In T 895/18 kam die Kammer unter Verweis auf G 9/91 (ABl. 1993, 408, Nr. 19 der Gründe) zu dem Schluss, dass laut EPÜ bei Änderungen im Einspruchs- oder Beschwerdeverfahren die Änderungen und damit insbesondere die sich aus den Änderungen ergebenden Ansprüche umfassend geprüft werden müssen. Das vom Beschwerdeführer (Patentinhaber) geltend gemachte Argument, es müsse einen "Parallelismus" zwischen der Behandlung unklarer Merkmale und unzulässiger Erweiterungen geben, wies die Kammer zurück, weil dabei außer Acht gelassen werde, dass mangelnde Klarheit – im Gegensatz zu unzulässiger Erweiterung – keiner der Einspruchsgründe nach Art. 100 EPÜ ist.

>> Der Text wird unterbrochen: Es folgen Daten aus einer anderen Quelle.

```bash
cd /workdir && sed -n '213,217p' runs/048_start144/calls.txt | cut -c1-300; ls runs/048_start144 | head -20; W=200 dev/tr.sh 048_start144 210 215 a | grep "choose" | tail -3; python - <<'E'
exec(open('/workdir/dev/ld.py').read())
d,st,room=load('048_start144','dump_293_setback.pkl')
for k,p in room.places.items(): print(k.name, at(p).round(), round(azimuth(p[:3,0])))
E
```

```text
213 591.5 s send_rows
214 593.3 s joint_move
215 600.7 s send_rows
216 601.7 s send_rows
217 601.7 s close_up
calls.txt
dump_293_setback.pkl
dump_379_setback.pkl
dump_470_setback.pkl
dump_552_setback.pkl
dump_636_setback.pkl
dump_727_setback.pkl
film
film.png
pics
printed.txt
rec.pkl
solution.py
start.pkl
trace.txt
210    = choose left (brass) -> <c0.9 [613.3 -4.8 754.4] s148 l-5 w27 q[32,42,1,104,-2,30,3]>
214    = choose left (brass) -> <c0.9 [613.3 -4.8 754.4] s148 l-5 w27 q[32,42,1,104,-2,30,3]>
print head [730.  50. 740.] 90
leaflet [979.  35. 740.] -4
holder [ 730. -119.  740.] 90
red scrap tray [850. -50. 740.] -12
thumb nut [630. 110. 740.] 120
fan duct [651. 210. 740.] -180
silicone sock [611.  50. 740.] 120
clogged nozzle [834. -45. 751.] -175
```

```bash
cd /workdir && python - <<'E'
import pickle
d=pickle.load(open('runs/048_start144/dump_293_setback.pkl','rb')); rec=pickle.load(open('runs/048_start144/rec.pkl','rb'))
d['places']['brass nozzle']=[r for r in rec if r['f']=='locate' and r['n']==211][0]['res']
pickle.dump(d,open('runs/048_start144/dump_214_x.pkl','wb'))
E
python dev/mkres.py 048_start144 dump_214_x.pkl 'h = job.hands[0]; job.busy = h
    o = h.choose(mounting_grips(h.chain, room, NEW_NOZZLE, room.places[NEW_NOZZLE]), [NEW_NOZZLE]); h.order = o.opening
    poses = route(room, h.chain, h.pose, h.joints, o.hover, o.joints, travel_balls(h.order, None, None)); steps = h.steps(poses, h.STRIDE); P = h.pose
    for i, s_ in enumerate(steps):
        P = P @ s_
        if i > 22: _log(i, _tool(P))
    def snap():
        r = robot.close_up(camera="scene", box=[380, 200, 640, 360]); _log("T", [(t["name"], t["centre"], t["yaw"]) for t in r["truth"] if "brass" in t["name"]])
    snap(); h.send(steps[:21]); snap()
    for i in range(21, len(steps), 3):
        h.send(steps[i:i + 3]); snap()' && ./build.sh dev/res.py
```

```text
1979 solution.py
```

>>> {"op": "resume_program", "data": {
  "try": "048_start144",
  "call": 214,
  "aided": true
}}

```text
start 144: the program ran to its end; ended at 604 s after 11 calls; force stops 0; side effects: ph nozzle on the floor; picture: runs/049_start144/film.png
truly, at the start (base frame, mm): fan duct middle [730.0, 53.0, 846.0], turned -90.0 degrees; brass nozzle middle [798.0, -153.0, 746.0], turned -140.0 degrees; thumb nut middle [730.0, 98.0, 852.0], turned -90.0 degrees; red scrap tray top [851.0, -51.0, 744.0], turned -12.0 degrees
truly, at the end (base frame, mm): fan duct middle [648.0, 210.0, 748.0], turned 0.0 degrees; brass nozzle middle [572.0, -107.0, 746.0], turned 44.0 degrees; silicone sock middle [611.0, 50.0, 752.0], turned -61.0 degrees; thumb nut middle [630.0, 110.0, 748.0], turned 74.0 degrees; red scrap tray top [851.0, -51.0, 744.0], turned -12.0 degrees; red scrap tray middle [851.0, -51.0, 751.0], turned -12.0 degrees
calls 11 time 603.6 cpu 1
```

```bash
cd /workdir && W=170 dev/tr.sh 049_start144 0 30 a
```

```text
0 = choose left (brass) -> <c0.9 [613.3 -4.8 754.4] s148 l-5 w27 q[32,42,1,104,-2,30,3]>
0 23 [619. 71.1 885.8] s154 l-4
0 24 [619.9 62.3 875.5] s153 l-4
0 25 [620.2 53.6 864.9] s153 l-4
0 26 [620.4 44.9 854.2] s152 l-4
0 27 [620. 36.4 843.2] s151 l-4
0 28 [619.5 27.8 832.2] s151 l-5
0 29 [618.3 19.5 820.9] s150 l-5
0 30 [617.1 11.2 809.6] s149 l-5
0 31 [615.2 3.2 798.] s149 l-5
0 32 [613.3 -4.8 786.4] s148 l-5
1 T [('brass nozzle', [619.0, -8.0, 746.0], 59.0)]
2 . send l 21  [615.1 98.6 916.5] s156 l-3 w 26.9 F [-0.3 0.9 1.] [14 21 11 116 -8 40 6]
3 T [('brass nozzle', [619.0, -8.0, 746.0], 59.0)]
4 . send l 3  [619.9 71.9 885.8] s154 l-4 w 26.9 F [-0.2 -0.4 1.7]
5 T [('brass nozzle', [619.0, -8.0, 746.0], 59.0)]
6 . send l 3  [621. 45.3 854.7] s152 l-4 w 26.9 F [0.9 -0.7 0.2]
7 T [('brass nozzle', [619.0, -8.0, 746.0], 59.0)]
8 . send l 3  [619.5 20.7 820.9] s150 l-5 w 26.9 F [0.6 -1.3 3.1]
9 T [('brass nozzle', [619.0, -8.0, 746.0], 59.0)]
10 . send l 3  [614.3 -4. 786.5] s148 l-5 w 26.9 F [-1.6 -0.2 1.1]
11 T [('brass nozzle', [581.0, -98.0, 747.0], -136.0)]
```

In T 571/19 stellte die Kammer fest, dass gemäß Art. 101 (3) a) EPÜ bei neuen Anträgen zu überprüfen ist, ob sie die Bedingungen des EPÜ erfüllen. Dies betreffe nicht die Klarheit im Falle der Kombination von erteilten Ansprüchen (G 3/14 – s. auch Kapitel IV.C.5.2.2) und das Erfordernis der Einheitlichkeit (G 1/91, Leitsatz). Jedoch sei auf jeden Fall das Erfordernis des Art. 123 (3) EPÜ zu prüfen (s. G 9/91 und G 10/91, Nr. 19 der Gründe; T 648/96; T 1302/06). Aus der Einspruchsentscheidung ging aber nicht hervor, wieso die Einspruchsabteilung die Bedingungen des Art. 123 (3) EPÜ für die Ansprüche des der Entscheidung zugrunde liegenden Hilfsantrags als erfüllt ansah. Sie genügte daher nicht dem Begründungserfordernis nach R. 111 (2) EPÜ. Die Tatsache, dass Art. 100 c) EPÜ kein Einspruchsgrund war und seitens der Einsprechenden kein Einwand nach Art. 123 (2) EPÜ vorlag, war aus der Sicht der Kammer für die Prüfung der geänderten Ansprüche auf die Erfordernisse des Art. 123 (3) EPÜ durch die Einspruchsabteilung irrelevant.